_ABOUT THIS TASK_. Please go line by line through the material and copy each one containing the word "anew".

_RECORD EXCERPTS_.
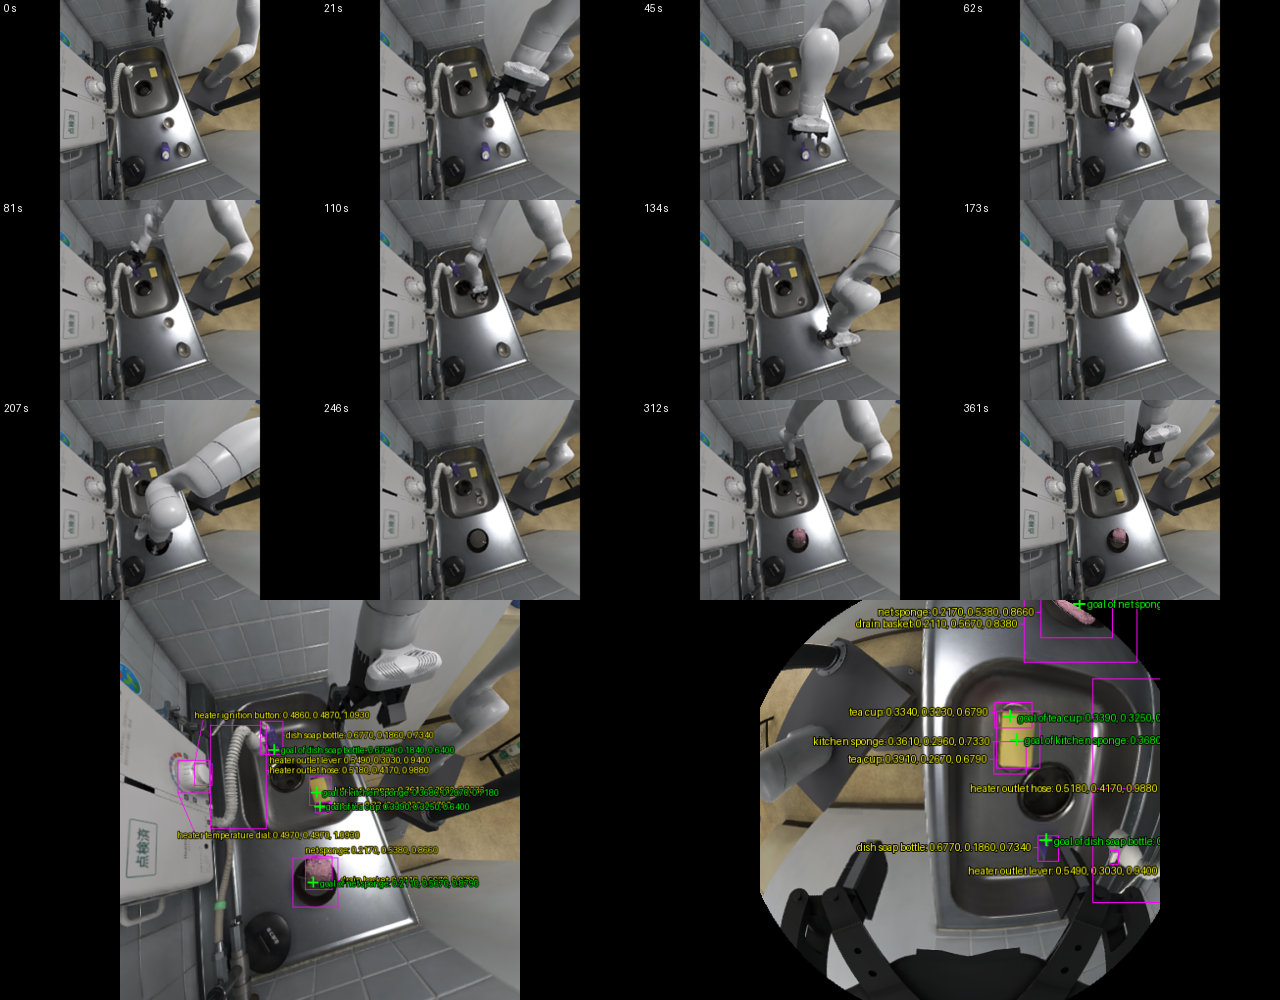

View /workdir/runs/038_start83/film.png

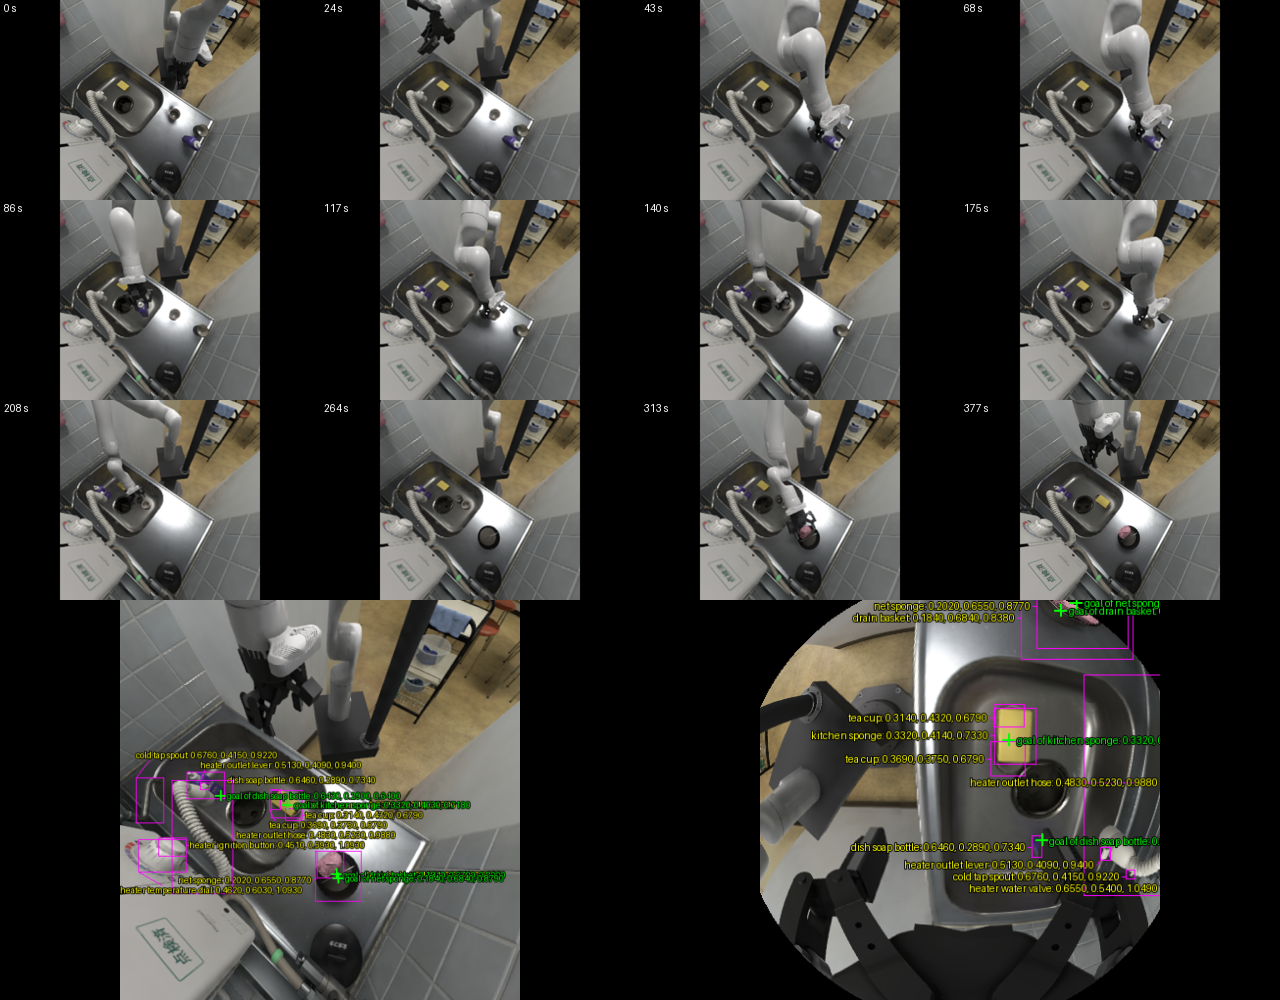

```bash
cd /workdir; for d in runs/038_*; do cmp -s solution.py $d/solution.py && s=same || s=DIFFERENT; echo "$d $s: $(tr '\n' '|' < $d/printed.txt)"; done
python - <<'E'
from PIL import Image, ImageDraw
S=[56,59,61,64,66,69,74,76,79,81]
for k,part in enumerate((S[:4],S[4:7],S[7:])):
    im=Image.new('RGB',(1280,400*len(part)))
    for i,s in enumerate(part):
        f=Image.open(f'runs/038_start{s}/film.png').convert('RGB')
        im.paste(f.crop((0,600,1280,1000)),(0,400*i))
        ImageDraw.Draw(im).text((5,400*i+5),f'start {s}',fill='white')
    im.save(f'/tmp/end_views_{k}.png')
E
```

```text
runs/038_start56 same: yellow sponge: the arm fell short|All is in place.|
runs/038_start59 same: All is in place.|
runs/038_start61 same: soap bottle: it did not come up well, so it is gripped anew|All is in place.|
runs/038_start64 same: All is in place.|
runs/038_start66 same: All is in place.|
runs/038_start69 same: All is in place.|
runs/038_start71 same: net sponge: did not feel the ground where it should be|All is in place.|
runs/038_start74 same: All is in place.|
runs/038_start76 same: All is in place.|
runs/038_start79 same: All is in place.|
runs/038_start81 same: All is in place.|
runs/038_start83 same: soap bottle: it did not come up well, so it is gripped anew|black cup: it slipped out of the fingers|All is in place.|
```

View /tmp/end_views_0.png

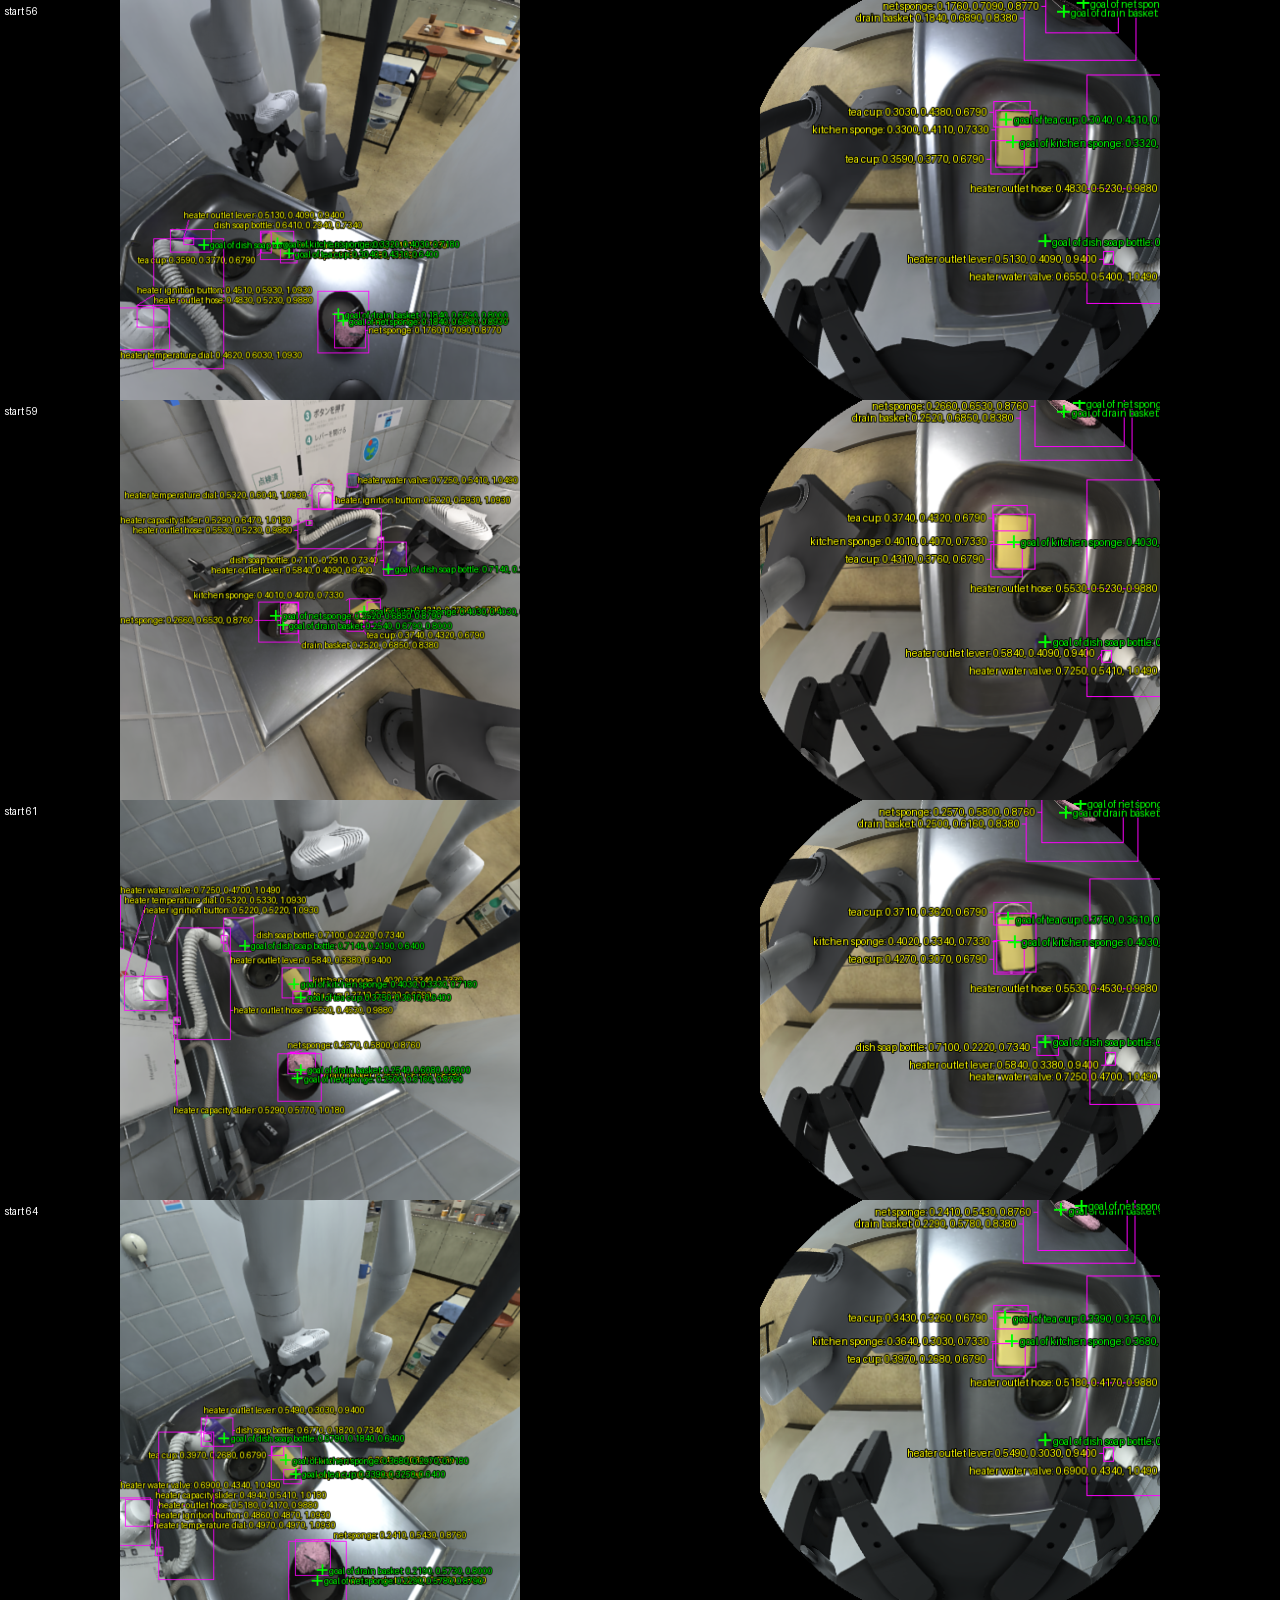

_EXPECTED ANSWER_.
runs/038_start61 same: soap bottle: it did not come up well, so it is gripped anew|All is in place.|
runs/038_start83 same: soap bottle: it did not come up well, so it is gripped anew|black cup: it slipped out of the fingers|All is in place.|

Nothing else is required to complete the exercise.